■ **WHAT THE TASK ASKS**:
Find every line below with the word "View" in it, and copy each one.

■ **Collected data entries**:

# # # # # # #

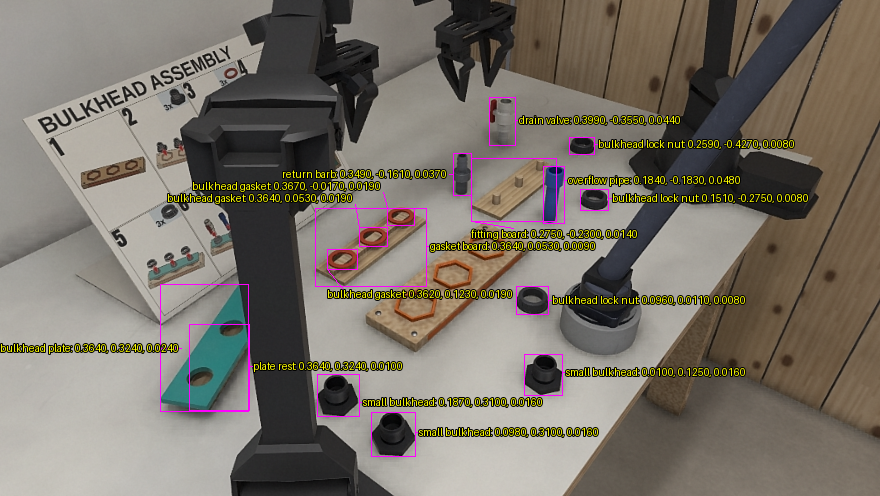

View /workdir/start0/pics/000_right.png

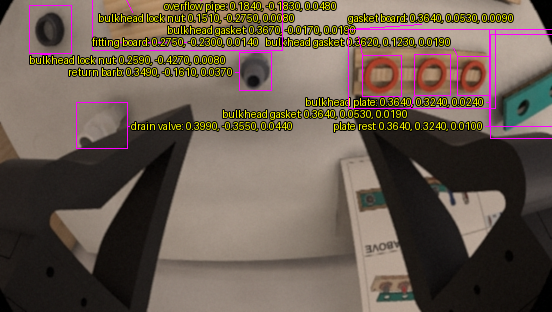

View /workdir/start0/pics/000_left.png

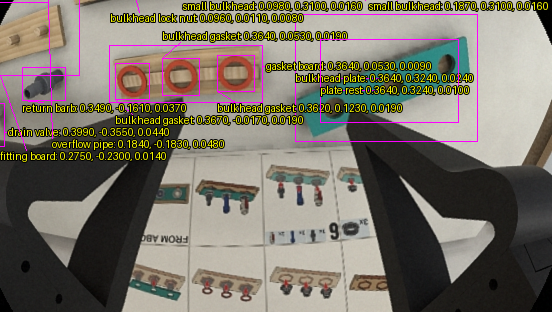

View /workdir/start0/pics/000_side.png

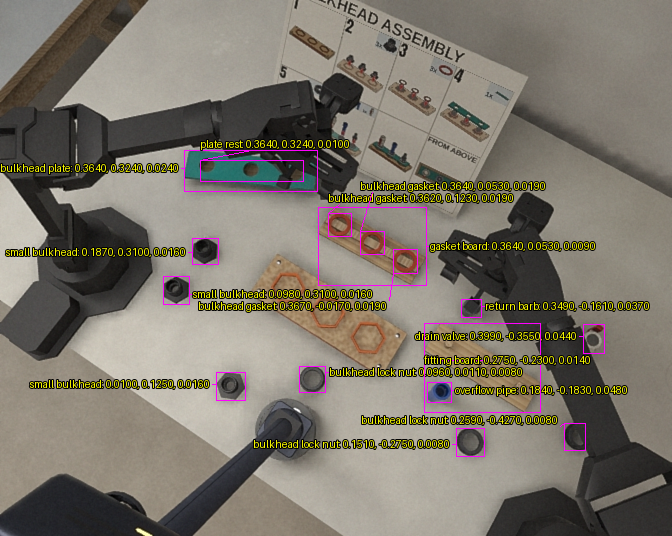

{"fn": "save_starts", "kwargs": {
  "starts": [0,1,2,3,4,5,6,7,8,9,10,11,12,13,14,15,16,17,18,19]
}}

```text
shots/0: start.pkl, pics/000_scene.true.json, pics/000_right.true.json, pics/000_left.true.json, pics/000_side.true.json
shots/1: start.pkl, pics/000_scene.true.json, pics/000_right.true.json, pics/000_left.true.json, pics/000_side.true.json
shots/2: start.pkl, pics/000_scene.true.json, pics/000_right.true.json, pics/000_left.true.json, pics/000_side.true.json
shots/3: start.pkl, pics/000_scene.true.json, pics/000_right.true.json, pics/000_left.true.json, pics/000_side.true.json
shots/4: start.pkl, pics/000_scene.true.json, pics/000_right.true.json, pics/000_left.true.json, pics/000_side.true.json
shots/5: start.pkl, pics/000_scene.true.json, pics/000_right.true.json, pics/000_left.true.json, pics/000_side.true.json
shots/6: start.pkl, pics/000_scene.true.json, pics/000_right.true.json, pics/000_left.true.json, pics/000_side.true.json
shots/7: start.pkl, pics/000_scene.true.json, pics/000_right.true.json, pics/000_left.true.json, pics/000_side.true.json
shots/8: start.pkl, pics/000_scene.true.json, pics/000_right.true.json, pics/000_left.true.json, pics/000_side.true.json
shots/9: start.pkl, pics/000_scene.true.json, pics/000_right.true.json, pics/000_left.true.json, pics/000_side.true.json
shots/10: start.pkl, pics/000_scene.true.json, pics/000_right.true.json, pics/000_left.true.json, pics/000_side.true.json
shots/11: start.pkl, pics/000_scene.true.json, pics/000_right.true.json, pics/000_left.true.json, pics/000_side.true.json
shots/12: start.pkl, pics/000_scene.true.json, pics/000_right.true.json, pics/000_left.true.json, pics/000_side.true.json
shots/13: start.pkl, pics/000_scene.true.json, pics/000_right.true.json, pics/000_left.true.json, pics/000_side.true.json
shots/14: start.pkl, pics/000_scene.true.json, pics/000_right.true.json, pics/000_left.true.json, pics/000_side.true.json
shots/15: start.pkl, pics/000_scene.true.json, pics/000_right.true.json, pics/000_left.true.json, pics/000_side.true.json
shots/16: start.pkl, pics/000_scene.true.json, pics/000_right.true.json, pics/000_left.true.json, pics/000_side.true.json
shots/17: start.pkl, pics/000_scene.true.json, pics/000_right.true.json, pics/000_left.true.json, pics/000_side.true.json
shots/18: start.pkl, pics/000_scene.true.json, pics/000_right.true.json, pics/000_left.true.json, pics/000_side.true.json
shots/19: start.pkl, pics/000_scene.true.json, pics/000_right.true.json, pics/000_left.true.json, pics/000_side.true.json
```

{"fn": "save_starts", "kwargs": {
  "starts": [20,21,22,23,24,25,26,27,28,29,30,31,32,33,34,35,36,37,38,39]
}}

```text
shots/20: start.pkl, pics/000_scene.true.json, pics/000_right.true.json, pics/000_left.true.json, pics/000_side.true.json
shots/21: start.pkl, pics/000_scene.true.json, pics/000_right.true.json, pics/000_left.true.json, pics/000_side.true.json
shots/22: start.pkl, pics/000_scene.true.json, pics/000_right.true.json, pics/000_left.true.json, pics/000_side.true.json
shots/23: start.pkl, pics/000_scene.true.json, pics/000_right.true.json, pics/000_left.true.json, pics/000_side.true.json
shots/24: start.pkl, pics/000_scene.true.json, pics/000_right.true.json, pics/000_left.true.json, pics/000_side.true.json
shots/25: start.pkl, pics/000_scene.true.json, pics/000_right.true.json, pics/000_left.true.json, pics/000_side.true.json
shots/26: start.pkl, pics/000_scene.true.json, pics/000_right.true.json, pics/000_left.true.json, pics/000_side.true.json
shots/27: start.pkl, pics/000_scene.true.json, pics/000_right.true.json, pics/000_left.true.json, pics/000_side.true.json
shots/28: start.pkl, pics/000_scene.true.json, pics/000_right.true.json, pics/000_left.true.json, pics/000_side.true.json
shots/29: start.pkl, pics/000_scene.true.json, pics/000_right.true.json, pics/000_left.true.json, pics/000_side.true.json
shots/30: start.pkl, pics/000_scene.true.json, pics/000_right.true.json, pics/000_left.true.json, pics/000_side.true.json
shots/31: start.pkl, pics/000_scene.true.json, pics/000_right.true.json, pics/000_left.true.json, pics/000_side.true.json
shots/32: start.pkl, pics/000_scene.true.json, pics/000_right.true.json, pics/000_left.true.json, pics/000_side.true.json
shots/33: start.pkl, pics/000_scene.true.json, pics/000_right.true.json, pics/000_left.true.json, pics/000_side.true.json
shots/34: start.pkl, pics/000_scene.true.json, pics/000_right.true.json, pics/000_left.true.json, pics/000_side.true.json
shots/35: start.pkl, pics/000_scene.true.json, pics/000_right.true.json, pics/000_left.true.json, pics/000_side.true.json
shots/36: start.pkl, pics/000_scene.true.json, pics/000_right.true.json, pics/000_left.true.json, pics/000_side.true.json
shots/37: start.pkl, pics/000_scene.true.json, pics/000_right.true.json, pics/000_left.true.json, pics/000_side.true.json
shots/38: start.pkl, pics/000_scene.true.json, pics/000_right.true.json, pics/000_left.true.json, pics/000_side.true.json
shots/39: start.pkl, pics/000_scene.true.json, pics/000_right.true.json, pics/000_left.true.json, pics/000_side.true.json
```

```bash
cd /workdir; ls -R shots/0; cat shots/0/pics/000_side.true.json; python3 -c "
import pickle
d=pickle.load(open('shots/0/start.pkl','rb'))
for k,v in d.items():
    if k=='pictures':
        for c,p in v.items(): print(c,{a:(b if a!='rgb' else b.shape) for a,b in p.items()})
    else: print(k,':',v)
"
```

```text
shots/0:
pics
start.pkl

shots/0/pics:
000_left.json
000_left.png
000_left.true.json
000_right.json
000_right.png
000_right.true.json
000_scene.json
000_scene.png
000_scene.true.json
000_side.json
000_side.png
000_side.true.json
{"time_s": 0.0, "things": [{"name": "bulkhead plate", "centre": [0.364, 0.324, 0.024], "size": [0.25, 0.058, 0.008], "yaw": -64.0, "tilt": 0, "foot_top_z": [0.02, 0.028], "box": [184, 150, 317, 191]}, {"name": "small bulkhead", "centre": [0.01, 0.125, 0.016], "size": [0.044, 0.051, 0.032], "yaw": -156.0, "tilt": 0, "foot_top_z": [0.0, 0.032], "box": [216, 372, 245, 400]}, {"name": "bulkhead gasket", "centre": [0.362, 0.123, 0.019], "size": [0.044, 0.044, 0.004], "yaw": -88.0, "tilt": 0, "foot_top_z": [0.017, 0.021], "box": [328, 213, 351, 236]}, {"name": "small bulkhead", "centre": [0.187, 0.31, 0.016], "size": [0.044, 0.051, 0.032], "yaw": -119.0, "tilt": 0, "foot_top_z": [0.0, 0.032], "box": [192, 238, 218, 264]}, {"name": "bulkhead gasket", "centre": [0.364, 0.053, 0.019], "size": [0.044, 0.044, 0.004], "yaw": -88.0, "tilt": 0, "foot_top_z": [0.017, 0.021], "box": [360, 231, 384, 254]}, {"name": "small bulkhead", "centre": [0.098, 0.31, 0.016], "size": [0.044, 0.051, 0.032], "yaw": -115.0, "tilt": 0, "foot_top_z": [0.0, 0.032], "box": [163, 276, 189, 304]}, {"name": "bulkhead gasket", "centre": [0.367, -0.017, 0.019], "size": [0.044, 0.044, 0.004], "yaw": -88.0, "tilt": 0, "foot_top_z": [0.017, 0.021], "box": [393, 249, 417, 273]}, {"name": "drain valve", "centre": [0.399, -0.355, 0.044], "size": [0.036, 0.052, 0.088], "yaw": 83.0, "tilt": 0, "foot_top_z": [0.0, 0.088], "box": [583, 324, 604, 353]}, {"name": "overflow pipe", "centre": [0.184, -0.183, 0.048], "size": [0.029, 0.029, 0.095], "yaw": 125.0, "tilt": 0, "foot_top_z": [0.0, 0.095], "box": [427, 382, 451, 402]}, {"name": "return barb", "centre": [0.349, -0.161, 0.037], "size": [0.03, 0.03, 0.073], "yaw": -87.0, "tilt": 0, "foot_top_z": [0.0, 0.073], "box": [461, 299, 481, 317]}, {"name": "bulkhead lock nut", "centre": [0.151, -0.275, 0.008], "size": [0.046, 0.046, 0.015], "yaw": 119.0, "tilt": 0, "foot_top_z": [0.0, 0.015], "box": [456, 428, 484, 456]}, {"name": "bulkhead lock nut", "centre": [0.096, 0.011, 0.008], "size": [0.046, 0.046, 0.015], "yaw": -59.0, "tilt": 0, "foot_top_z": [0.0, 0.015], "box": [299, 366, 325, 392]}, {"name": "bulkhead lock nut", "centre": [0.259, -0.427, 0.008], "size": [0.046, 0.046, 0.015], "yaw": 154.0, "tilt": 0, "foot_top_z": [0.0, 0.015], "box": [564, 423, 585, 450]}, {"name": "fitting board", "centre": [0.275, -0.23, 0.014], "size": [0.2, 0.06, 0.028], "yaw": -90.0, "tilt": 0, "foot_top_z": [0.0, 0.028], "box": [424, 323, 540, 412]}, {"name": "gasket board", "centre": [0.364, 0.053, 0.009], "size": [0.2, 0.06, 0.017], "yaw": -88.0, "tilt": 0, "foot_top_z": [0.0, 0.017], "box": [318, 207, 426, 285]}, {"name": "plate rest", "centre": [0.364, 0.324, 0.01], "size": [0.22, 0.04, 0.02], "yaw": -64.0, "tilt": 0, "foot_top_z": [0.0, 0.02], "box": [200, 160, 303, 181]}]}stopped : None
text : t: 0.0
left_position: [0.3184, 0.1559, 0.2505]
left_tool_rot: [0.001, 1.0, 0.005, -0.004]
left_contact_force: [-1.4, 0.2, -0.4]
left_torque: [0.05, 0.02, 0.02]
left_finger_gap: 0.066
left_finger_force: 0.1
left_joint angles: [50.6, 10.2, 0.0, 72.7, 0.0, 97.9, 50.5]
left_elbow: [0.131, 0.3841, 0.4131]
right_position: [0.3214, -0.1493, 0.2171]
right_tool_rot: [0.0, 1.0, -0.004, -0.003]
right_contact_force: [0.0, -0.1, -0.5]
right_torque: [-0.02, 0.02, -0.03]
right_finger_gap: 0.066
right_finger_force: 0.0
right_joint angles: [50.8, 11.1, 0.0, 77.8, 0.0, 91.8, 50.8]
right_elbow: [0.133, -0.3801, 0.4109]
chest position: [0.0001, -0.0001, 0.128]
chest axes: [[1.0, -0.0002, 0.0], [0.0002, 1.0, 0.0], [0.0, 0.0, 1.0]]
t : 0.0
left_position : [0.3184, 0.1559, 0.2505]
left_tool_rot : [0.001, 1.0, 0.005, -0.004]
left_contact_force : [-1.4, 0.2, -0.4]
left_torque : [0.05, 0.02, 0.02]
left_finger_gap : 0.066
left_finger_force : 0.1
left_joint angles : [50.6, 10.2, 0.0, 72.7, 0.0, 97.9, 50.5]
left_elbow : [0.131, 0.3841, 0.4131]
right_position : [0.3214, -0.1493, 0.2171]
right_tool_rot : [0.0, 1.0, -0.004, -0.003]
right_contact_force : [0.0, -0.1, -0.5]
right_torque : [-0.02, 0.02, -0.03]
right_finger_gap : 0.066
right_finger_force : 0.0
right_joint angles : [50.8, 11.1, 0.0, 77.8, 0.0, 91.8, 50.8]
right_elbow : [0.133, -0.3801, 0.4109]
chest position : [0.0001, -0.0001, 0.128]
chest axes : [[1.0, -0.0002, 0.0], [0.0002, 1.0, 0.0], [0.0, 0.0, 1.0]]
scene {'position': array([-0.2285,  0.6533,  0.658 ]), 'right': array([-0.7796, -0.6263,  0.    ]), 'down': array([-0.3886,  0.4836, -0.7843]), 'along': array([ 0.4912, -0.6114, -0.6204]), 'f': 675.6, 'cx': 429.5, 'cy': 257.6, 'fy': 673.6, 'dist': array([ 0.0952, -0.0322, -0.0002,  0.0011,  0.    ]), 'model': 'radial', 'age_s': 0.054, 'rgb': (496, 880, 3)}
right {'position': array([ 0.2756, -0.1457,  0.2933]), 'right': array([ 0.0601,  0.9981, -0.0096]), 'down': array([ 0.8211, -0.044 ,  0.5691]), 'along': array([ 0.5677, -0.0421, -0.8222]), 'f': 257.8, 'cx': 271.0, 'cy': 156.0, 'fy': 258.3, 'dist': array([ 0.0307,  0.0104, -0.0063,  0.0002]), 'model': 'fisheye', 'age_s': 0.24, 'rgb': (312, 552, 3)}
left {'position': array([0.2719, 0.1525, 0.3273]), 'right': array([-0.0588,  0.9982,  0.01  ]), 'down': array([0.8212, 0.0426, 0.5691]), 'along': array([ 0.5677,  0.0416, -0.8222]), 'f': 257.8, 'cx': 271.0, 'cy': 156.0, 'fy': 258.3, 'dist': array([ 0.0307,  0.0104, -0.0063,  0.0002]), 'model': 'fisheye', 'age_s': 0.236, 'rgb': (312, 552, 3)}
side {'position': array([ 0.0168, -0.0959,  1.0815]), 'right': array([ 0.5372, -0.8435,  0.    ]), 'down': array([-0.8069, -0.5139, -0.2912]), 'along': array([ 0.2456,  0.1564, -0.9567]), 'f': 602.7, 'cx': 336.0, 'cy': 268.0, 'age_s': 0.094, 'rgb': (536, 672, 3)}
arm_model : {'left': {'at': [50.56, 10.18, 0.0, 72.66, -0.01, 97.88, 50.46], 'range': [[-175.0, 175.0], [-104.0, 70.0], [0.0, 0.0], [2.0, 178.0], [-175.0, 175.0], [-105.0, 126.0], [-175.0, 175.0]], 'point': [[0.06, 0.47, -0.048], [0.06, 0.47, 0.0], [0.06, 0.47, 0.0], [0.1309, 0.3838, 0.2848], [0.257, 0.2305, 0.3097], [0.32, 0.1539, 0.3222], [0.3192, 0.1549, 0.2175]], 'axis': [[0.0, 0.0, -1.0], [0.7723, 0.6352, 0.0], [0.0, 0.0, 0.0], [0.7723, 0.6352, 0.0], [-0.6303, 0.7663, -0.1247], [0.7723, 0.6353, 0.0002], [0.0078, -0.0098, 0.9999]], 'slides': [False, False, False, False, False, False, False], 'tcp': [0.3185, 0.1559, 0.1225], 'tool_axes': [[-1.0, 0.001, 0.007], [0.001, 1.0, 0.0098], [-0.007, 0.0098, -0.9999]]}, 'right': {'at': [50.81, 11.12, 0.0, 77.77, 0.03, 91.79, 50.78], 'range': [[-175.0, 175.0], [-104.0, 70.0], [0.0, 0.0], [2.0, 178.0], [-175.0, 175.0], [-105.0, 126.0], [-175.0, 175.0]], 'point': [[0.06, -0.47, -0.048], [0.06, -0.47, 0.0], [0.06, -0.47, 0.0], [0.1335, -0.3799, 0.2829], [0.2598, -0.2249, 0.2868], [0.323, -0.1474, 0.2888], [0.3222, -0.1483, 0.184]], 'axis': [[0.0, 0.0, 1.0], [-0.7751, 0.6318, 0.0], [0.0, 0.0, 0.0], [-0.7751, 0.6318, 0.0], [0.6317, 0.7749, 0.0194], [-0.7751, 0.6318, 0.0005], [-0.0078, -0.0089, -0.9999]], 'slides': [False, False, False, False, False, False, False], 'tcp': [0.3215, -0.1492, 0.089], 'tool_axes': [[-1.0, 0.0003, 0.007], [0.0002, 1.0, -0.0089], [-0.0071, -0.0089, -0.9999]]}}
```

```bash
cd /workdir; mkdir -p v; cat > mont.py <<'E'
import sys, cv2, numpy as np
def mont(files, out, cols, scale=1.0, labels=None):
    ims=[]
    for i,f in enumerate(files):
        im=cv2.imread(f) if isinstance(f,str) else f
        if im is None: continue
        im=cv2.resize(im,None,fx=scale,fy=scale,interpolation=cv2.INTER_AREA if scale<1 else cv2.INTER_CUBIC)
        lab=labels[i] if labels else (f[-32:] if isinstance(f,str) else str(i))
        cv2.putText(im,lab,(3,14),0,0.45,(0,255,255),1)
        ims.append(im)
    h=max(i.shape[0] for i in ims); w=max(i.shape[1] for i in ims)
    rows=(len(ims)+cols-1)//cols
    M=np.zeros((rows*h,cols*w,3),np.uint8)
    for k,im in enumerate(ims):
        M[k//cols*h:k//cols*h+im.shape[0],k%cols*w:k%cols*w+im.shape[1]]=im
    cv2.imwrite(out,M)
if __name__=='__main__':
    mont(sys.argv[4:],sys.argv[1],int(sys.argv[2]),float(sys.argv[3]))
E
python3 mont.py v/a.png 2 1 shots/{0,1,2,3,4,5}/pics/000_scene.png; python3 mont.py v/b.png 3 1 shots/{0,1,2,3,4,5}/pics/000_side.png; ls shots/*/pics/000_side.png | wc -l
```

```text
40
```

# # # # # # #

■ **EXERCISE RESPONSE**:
View /workdir/start0/pics/000_right.png
View /workdir/start0/pics/000_left.png
View /workdir/start0/pics/000_side.png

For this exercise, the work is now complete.